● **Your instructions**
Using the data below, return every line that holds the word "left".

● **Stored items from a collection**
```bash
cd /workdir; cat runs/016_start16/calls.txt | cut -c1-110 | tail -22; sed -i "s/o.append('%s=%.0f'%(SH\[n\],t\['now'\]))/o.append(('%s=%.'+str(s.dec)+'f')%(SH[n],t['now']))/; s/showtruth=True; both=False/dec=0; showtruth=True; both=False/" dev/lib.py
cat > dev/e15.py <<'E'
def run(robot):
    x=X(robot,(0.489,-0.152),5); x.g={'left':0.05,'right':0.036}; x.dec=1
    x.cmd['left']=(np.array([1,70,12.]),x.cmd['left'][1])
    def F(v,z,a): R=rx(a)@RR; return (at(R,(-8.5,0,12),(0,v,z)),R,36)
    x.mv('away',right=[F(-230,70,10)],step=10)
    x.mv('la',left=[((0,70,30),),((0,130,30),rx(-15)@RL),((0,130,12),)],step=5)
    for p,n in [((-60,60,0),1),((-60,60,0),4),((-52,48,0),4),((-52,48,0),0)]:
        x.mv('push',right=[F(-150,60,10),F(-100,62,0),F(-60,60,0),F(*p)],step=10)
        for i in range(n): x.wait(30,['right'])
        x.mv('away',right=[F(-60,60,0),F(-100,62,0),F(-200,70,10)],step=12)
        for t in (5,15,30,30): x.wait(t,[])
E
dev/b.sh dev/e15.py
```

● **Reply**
    x=X(robot,(0.489,-0.152),5); x.g={'left':0.05,'right':0.036}; x.dec=1
    x.cmd['left']=(np.array([1,70,12.]),x.cmd['left'][1])
    x.mv('la',left=[((0,70,30),),((0,130,30),rx(-15)@RL),((0,130,12),)],step=5)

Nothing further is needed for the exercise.